クリスマスには楽屋に直径30センチのケーキ屋ハイジの特別あつらえのケーキを差し入れした。
当時、客席最後列に特別シートが設けられ椅子はソファーで4人一組で10万円で販売した。プログラム付でだ。
此れも時代が時代であったので結構売れた記憶がある。
有難いことに、この公演中に浅利演出家は毎日放送へ1公演2回を無償でプレゼントしてくれた。
社内で相談して社員の家族1家族3人まで招待することにした。
この社員招待日に常務の齋藤守慶は社長に就任、入り口で浅利演出家と社員を出迎えたのだ。
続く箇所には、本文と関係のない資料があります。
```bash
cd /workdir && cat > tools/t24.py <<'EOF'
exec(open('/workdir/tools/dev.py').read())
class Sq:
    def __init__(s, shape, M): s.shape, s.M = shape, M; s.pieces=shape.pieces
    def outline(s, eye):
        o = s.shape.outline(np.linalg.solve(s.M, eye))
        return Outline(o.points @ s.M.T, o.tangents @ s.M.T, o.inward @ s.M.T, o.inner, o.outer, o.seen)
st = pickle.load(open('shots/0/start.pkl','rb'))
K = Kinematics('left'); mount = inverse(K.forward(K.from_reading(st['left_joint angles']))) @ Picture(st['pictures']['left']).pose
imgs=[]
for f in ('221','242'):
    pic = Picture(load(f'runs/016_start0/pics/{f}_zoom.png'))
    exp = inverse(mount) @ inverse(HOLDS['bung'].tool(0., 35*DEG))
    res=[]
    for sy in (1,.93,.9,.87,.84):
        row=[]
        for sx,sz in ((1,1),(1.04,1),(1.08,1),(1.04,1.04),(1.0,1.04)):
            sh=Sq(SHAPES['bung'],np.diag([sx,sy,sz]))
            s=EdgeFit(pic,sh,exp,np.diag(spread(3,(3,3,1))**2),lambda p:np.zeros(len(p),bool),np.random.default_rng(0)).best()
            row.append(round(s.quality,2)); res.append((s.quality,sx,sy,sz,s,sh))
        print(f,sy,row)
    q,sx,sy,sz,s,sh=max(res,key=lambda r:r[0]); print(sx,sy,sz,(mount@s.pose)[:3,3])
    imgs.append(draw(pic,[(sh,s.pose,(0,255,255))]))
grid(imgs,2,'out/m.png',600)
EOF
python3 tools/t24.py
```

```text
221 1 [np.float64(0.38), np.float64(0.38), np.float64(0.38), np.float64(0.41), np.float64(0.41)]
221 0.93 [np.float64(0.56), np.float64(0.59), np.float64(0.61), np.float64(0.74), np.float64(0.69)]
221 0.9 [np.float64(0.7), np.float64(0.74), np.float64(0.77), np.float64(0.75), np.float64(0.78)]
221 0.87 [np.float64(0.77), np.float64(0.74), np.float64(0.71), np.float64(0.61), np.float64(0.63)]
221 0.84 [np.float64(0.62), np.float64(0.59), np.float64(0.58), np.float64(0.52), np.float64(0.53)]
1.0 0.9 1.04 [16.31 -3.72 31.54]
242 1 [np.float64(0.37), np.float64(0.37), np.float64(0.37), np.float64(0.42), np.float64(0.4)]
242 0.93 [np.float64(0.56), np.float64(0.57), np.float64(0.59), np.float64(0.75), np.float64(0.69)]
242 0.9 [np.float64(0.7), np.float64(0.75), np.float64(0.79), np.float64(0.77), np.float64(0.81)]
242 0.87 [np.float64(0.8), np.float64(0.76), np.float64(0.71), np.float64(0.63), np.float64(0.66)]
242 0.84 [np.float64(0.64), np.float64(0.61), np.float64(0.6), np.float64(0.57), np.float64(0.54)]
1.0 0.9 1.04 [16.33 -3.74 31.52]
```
そして浅利演出家は社長に就任した齋藤守慶の為に出演者全員を集め、
齋藤夫妻を招いてお祝いの会を当時のロイヤルホテルで開いた。
ロングラン公演というものが無かった時代に、いち早く目を付けた浅利慶太は演出家と言うよりは
事業家と言う方が正解であったかも知れない。
この公演で生まれた注目の俳優は加藤敬二と志村幸美だった。
加藤敬二と齋藤夫妻
1年1か月のロングラン公演を終えて千秋楽のパーティはキャッツ シアターで開かれた。
乾杯の為舞台の上に立った作家の陳舜臣さんは
「この公演は空前絶後でした。後にも先にもこのような素晴らしい舞台はないという意味で
空前絶後と言いました」と挨拶をした。
齋藤社長と浅利演出家を囲んで 千秋楽の挨拶をする陳舜臣さん
大阪も北区でないと中心と感じなかったと思う浅利演出家も、国鉄コンテナーヤード跡地での公演の後
大阪の近鉄劇場を劇団四季の常打ち小屋として公演。
1986年引き続き毎日放送と組み『ウエストサイドストーリ―』を近鉄劇場で。
こうしている間に大阪難波の大阪球場跡地がいまだ再開発計画が決まらないという話から
この球場跡地の中にテントシアターを作りミュージカル『キャッツ』を再演しようということになり
1992年7月14日初日と決めた。
ミュージカル『キャッツ』の大阪公演2回目だ。
浅利演出家のゴールデンタイムにスポット10本という条件は相変わらず変わりなかったが
浅利劇団四季代表と齋藤毎日放送社長の良好の関係下では問題は何もなかった。
こうして、大阪の堂島の元毎日ホールを再開発計画が決まるまでという条件でリニューアルして
MBS劇場誕生につながり、毎日放送と劇団四季の関係は
デイズニーとの第一回の公演「美女と野獣」の公演へと道は繋がっていった。